Burgundy and Tangiers are targeting the Brookian Formation, a choice most likely dictated by the thermal maturities of the rocks on its leasehold.
Making It Economical
As all three companies move full steam ahead, no doubt they are aware of others in the industry quietly asking the - literally - million dollar question:
How can they pull this off?
"Regardless of what shale analog you use in terms of productivity per well, the cost of drilling a single well, especially if it's a horizontal well with massive fracs on the North Slope, will make it a very challenging situation for a pure shale play to be economically viable," Houseknecht said.
With oil and gas hitting their lowest prices since 2009, Decker said, "I can't see that helping.
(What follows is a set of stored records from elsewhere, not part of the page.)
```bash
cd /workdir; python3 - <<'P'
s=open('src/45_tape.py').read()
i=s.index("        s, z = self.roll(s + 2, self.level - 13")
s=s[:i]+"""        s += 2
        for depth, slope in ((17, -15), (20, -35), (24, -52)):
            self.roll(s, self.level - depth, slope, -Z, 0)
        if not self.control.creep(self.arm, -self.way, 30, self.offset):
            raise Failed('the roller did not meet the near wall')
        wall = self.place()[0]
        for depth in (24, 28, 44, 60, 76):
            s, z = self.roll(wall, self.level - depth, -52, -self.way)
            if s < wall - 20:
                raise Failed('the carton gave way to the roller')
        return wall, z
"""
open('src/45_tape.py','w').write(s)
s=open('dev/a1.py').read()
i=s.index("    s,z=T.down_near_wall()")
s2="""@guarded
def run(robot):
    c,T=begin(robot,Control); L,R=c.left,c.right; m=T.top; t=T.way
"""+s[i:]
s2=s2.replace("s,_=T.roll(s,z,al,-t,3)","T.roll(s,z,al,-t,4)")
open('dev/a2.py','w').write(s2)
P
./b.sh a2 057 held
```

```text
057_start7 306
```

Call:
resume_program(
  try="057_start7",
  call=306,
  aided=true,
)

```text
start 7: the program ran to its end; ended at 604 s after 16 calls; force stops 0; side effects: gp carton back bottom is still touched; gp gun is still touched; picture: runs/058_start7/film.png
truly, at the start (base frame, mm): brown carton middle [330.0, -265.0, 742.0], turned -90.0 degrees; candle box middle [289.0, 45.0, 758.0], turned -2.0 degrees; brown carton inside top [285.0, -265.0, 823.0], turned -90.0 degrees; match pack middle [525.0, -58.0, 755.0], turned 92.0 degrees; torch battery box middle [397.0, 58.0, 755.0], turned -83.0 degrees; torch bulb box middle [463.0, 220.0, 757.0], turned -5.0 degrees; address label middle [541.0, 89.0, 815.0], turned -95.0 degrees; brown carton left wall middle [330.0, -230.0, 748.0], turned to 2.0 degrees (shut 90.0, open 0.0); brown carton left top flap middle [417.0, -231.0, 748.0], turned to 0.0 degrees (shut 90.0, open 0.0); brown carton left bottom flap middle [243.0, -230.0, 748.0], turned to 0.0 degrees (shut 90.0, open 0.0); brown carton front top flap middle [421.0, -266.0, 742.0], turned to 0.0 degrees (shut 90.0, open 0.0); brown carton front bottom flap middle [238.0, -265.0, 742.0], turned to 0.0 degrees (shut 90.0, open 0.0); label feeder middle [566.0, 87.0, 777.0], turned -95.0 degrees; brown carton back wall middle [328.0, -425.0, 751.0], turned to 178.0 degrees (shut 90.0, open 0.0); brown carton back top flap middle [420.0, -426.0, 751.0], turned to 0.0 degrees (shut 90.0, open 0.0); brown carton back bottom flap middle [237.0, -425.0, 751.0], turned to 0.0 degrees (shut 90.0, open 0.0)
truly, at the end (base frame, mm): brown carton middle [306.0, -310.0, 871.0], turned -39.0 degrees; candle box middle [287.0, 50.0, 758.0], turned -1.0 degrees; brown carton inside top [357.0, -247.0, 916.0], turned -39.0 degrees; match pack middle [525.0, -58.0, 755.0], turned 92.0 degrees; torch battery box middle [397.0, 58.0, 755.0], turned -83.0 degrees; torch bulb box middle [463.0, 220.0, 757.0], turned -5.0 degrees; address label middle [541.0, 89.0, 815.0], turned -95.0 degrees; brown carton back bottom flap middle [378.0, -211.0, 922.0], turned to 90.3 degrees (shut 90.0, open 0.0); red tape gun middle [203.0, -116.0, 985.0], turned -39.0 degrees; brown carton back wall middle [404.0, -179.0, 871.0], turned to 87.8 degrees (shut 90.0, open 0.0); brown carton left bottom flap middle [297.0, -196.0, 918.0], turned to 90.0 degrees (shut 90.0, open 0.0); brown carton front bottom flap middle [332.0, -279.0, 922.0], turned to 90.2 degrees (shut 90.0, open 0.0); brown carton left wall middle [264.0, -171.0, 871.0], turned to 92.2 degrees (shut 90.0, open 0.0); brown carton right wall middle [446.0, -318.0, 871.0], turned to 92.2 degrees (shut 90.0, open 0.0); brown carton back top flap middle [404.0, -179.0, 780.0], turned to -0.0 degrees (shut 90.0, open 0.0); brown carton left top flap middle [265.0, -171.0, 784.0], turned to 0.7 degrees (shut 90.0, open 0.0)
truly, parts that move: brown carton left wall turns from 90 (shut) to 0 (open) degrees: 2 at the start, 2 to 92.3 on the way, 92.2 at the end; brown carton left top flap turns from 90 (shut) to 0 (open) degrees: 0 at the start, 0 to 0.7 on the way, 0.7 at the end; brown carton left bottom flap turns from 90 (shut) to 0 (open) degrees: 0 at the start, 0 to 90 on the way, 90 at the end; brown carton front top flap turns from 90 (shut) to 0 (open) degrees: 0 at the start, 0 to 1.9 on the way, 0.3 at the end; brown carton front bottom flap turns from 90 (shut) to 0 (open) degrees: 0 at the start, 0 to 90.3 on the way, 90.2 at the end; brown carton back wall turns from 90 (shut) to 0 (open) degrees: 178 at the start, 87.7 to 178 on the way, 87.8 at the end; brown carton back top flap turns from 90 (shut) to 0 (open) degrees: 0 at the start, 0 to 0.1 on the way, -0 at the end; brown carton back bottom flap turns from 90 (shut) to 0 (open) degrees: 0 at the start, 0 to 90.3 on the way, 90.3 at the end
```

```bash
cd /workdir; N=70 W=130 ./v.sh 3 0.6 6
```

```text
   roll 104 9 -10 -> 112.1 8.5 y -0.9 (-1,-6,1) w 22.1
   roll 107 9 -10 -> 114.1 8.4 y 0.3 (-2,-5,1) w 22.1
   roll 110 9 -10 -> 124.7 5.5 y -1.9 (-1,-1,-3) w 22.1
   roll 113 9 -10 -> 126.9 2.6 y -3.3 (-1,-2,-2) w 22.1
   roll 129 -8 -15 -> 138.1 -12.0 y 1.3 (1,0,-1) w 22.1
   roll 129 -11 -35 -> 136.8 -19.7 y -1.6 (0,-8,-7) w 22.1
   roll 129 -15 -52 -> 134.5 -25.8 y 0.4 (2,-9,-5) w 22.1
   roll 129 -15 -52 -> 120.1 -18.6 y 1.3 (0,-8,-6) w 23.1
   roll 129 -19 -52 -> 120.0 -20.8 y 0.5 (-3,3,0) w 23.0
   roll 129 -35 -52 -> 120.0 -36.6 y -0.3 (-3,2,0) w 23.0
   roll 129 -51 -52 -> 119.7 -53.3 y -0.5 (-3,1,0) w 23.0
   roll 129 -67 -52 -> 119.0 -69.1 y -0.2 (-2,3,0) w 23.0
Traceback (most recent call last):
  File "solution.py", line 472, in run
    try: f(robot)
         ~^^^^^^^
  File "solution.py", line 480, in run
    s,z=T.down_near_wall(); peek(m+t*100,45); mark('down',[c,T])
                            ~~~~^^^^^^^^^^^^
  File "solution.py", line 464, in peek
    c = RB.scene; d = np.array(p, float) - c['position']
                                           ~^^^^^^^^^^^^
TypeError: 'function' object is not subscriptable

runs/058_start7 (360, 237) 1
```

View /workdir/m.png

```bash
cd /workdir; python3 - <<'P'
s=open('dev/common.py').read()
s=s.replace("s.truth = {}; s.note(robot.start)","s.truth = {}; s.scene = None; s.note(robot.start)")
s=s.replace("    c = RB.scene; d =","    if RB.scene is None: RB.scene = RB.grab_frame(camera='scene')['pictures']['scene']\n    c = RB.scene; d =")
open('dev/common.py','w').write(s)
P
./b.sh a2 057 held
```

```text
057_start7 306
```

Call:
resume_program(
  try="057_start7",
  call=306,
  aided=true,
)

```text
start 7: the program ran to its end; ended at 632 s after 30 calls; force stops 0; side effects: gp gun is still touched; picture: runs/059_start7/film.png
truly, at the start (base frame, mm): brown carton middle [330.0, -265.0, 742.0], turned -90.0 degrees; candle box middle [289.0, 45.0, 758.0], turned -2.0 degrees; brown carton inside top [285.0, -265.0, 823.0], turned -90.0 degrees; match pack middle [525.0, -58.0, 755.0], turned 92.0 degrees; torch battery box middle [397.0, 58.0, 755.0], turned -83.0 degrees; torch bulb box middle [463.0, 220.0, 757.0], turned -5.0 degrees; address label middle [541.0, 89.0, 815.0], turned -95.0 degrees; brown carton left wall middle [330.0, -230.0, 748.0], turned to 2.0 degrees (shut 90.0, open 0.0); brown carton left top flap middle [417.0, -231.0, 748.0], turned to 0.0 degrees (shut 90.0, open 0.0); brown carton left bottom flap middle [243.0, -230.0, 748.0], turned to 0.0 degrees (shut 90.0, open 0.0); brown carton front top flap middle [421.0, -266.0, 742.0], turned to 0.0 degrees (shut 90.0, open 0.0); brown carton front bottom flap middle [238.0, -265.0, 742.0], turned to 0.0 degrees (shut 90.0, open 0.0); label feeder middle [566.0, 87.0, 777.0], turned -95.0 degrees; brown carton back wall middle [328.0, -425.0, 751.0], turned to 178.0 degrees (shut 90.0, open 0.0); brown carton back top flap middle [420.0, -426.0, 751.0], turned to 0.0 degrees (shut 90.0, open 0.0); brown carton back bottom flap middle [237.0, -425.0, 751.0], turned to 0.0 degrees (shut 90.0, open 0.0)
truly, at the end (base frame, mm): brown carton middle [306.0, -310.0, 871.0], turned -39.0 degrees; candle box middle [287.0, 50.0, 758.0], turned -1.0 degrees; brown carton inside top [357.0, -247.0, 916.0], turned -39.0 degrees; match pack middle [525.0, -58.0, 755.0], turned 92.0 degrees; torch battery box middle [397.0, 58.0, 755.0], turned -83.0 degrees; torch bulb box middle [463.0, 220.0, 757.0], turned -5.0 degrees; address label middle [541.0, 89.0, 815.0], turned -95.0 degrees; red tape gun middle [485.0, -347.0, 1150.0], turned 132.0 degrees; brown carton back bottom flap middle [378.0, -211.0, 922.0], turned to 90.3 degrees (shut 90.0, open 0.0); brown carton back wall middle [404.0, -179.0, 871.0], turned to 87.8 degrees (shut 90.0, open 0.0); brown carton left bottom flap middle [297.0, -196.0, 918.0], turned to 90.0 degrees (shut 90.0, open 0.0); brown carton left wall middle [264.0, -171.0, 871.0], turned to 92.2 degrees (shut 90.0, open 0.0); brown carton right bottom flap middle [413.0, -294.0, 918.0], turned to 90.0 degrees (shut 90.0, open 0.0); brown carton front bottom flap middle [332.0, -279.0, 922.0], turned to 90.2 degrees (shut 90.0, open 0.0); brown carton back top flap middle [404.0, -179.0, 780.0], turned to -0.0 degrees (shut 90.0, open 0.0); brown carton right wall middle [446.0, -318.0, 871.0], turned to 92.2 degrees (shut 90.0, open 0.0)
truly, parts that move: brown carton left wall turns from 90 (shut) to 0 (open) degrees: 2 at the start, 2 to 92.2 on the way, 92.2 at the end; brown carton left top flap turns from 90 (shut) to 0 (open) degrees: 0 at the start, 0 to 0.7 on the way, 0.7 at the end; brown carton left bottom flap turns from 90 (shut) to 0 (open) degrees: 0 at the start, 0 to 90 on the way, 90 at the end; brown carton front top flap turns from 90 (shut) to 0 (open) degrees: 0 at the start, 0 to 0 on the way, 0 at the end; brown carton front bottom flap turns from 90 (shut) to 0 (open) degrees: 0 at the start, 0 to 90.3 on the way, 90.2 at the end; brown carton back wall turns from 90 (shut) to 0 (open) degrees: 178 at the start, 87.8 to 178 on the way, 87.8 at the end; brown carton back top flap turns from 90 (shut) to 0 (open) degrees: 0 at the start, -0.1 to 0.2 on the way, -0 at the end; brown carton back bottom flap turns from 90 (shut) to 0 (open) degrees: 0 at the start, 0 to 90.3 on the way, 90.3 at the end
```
I think there's already a significant challenge in making a source rock play on the North Slope."
Decker said much potential still exists in many conventional plays in Alaska - both onshore and in the federal waters, namely the central North Slope, state lands and onshore in the National Petroleum Reserve-Alaska.
The area where Royale and partner Rampart Energy plans to drill is just a few miles east of the Spark-Rendezvous conventional field (also known as the Greater Moose's Tooth) targeted for development by Conoco-Philips - an important fact considering that Royale, like Great Bear, is relying on profits from conventional discoveries to fund unconventional plays, Abdel-Rahman said.
The Spark-Rendezvous field will be peaking at 30,000 barrels per day, Rahman said, reiterating reports from Petroleum News.
"In this market, we must devise a way in which we can still explore for the shale while we are producing from conventional accumulations," Abdel-Rahman said. "We hope that the oil found in conventional plays will be lucrative enough to help us finance a costly shale development."
The company plans to drill its first well to the Shublik Formation and take side wall cores, which are smaller than traditional cores and cost less to acquire. They also are more beneficial in calibrating and sampling the variations in petrophysical properties of the shales, Abdel-Rahman said.
Just as the earlier Eagle Ford and Bakken conventional plays led to the development of much-needed infrastructure to support shale development, Duncan said the same needs to happen in Alaska. Aside from the Dalton Highway and Trans-Alaska Pipeline, no other infrastructure exists in the Great Bear project area. If more infrastructure were in place from conventional production, it would help to reduce costs for a North Slope shale play, he said.
Great Bear is currently constructing approximately six-seven miles of ice roads for exploration drilling purposes. To date the company has spent more than $150 million on leasing, exploration and drilling.
"The market right now is a bear for everybody," Duncan said. "The fact that we have the will to crawl out of bed every morning is pretty good."
In the eyes of Duncan, it is reasonable for a company with Great Bear's potential to build eight development pads a year, with up to 24 wells per pad. If Great Bear's shale play proves successful, and the state supports drilling activities, 200 wells a year is a reasonable expectation, he added.
In such a scenario, Great Bear could produce 200,000 barrels of crude per day by 2020 and peak in 2056 at 600,000 barrels per day, he said.
An uptick in production could give a tremendous boost to the North Slope and the Trans-Alaska Pipeline, whose operations have been threatened by a throughput decline averaging 5.1 percent a year since 1988, Houseknecht said.
If Duncan is correct, Houseknecht said, "This is going to be significant not only here but globally."